El hecho de que el peso no tenga un precio fijo frente a otras divisas no significa que tenga la capacidad de defenderse sólo de los embates especulativos.

Las reservas son recursos del Estado que fueron cambiados de la moneda local, el peso, a otros instrumentos de aceptación global, como divisas o metales. Cuando el mercado no tiene apetito por el peso y demandan otras divisas, básicamente el dólar, el banco central provee de la liquidez suficiente para que todo aquel que quiera hacer el cambio lo consiga.

Si uno de estos días durante el último año en que se ha presionado la cotización hubiera llegado alguien a cambiar sus pesos por dólares y le hubieran dicho que no había billetes verdes para cumplir su deseo, ese sujeto habría pagado más por ese cambio. Y mientras menos disponible fuera, más se presionaría el precio.

Para acabarnos de entender, el precio oficial del dólar en Venezuela es de 6.30 bolívares por uno. Pero como no hay la divisa, el mercado negro cambia los pocos disponibles a razón de 190 bolívares por dólar.

La disminución de 20,000 millones de dólares de las reservas internacionales fue un buen negocio para Banxico, pero es un motivo de preocupación para la opinión pública, porque despierta los sentimientos de escasez. Porcentualmente, no es un foco rojo, porque están disponibles 173,000 millones más, además de la línea contingente del Fondo Monetario Internacional de casi 70,000 millones de dólares adicionales.

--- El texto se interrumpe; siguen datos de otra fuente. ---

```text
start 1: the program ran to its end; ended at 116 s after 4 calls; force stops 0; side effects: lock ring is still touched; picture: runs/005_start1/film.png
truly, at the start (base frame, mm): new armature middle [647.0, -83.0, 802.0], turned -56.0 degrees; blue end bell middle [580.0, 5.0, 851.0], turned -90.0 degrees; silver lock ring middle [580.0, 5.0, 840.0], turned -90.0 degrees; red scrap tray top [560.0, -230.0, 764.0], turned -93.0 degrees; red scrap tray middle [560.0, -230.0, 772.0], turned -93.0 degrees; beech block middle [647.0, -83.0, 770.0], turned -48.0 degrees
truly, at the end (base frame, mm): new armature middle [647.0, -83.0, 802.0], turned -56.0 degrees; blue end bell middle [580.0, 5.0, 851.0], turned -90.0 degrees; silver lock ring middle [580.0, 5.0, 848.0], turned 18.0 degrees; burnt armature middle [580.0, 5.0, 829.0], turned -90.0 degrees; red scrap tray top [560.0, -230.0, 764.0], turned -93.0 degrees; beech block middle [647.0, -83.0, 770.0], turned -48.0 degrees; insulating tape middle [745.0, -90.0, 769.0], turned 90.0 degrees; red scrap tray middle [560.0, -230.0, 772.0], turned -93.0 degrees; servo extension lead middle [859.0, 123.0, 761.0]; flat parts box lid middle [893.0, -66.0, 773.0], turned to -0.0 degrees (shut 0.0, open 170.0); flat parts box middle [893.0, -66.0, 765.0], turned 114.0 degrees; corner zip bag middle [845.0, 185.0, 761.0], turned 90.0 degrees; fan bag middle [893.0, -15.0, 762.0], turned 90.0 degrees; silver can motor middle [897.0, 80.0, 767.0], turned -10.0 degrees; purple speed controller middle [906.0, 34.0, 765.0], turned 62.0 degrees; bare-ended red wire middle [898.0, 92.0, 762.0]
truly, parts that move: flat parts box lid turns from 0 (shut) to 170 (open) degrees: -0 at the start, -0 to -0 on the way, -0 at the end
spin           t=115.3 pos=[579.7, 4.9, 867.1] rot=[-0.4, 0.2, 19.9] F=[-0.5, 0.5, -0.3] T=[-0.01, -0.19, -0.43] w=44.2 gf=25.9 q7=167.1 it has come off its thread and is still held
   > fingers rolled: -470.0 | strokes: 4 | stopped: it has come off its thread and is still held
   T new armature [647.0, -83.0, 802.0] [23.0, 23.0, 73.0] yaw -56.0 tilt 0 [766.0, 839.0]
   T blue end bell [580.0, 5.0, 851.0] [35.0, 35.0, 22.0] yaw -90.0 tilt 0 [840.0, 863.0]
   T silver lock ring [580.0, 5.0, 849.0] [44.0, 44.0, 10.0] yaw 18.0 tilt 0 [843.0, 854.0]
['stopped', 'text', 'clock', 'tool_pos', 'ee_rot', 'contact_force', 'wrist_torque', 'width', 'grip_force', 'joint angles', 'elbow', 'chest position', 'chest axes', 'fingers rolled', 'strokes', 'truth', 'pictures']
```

El tema es que con Pemex en crisis de producción y con los barriles de crudo a 33 dólares, la acumulación de reservas tiende a ser mucho menor y esa capacidad de recuperación sí merece la atención de la autoridad monetaria, porque no sabemos qué tan prolongada será la enfermedad financiera global.

Por eso es que si la Reserva Federal inicia ya en diciembre un proceso de alza calendarizado de las tasas de interés brindará presiones al peso, pero a cambio de certidumbre.

Por lo pronto, la Comisión de Cambios decidió que el peso aguanta y que ya no hace falta la inyección automática de dólares diaria, sólo cuando realmente haga falta. Ya veremos si el mercado está tan equilibrado para ello.

Las reservas del Banco de México son para usarse como se han utilizado hasta hoy. Sin más.